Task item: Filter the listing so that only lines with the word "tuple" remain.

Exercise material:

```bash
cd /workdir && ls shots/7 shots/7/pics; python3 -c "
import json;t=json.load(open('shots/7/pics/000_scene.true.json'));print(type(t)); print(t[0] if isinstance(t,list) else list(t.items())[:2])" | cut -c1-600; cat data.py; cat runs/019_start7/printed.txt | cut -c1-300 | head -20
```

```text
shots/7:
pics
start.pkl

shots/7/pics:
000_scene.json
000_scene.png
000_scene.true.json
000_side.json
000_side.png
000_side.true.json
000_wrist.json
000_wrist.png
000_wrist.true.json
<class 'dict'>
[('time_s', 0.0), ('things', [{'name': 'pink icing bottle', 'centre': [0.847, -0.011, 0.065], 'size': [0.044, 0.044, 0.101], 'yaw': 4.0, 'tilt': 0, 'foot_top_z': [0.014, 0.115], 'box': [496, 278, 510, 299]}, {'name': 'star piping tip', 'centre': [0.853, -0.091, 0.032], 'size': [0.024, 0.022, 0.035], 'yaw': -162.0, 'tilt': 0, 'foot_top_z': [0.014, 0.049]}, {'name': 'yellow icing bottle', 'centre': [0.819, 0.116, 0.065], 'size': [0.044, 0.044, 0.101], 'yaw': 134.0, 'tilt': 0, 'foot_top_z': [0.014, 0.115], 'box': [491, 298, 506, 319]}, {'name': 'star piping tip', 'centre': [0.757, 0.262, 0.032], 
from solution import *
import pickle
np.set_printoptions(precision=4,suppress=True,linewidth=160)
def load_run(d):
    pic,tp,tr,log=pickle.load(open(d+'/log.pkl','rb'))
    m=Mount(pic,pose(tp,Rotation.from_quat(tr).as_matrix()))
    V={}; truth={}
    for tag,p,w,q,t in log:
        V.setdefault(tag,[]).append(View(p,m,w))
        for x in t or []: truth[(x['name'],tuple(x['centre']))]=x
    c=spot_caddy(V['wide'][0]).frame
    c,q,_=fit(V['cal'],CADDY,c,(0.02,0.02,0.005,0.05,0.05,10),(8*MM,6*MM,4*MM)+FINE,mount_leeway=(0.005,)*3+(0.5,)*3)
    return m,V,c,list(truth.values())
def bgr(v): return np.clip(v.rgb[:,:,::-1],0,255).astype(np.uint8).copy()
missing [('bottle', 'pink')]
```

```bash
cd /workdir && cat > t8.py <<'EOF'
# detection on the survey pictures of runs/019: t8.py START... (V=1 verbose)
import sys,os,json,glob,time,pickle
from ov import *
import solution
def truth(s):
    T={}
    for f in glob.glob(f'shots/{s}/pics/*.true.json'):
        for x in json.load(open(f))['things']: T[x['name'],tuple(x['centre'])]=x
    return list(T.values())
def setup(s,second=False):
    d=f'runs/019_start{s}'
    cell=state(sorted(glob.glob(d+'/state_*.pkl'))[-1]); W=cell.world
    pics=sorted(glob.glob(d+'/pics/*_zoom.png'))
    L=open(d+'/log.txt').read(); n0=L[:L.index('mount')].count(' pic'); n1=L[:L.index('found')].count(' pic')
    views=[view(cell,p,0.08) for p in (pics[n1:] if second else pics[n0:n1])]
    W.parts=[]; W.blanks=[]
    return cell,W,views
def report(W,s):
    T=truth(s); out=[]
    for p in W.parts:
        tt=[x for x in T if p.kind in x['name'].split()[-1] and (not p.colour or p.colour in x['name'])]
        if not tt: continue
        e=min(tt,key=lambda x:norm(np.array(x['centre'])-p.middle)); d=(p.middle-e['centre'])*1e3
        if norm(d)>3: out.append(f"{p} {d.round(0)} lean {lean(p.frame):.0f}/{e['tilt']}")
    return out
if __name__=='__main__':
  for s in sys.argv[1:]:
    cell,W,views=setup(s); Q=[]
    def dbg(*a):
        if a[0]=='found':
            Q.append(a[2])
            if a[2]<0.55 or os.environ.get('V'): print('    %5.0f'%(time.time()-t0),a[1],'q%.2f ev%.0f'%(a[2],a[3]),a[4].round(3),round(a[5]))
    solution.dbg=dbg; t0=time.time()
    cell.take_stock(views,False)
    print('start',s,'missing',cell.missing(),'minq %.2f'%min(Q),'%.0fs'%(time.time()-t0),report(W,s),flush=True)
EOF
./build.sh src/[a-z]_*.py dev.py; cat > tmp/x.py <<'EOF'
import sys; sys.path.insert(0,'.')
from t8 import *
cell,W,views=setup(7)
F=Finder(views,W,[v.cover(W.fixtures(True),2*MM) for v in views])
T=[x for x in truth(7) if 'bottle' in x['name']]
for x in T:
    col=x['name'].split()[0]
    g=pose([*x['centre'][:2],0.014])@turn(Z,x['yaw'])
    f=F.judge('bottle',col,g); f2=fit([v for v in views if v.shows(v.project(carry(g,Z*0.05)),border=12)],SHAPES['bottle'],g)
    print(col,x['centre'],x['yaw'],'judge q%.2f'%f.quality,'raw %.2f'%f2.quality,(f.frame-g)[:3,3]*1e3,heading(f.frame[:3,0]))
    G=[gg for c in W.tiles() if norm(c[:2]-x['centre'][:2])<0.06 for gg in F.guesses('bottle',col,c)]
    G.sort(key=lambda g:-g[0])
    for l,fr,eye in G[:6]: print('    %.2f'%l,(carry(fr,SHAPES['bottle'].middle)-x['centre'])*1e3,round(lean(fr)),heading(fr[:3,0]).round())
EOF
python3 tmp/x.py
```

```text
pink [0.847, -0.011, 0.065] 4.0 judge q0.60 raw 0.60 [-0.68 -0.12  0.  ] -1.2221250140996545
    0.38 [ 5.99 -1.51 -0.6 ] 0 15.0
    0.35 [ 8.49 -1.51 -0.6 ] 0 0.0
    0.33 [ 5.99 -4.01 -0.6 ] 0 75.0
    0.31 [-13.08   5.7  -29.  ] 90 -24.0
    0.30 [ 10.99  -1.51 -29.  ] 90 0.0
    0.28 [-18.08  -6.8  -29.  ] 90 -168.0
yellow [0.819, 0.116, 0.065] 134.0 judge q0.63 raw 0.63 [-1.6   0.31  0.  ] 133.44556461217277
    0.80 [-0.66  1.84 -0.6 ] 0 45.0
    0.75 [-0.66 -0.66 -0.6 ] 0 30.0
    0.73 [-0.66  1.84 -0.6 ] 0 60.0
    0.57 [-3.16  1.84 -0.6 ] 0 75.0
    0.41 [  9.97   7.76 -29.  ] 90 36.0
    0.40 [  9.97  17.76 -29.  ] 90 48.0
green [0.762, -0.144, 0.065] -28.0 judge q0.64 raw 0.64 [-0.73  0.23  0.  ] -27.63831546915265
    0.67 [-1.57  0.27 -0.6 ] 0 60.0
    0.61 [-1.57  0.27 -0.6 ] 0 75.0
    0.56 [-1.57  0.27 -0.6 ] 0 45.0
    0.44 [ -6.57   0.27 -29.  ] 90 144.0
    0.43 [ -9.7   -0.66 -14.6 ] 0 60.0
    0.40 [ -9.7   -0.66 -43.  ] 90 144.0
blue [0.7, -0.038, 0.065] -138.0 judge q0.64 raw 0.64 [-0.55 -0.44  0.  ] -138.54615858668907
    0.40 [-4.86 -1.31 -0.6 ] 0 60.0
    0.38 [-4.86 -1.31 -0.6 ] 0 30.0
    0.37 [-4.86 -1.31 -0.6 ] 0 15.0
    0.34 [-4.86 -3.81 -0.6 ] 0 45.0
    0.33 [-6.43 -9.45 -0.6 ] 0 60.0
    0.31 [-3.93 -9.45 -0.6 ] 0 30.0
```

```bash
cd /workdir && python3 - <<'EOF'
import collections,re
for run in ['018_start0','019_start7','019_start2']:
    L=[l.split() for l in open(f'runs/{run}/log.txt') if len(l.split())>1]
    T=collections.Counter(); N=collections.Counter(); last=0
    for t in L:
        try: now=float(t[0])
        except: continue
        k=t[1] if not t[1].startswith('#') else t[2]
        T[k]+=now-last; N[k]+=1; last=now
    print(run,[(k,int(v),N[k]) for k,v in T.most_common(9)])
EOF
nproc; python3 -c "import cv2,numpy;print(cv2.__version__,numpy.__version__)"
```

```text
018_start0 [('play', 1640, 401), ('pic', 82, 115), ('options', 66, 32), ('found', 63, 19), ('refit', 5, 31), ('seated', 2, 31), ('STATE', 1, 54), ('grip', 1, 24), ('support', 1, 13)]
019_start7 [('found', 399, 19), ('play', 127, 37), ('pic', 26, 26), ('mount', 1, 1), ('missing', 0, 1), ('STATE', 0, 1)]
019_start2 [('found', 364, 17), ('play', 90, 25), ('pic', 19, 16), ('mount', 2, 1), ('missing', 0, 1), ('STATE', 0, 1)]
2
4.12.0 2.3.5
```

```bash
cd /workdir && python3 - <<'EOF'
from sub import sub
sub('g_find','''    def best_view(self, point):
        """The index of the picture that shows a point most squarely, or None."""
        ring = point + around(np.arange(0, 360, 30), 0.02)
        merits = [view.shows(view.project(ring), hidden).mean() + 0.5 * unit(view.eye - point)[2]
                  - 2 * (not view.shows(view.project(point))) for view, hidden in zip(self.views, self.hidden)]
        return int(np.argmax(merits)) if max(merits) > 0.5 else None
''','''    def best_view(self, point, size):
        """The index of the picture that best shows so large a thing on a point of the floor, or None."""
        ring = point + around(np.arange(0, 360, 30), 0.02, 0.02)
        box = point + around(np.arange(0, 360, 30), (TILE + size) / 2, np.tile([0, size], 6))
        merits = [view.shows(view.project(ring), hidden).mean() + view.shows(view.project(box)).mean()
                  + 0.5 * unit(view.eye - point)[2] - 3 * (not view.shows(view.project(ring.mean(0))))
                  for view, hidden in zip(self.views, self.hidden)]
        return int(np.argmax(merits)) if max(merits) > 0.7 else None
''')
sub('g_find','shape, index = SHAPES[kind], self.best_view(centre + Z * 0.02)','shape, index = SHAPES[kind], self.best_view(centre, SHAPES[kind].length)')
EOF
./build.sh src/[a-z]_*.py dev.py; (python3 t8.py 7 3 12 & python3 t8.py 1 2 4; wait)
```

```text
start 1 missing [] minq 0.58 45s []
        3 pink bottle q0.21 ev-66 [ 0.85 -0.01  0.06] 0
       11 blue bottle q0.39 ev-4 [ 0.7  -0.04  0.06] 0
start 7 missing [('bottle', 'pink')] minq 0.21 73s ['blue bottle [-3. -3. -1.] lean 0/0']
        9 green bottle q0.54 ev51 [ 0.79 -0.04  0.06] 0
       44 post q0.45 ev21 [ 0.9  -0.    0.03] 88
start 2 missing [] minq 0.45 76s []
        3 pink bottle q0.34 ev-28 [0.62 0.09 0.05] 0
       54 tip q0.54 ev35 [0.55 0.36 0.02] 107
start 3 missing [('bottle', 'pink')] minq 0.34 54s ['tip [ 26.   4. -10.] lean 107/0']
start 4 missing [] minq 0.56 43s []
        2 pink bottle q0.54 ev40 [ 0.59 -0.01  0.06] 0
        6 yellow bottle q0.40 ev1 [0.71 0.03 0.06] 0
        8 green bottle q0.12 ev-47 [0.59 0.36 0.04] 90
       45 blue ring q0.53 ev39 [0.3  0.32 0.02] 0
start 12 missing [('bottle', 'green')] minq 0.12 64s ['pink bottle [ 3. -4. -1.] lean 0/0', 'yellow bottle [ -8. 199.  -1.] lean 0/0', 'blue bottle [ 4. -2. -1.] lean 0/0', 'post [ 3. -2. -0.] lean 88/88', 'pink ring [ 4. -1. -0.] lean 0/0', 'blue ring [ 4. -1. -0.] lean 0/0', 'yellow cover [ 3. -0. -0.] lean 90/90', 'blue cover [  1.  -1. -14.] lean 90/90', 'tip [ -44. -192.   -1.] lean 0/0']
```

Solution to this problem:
        for x in t or []: truth[(x['name'],tuple(x['centre']))]=x
        for x in json.load(open(f))['things']: T[x['name'],tuple(x['centre'])]=x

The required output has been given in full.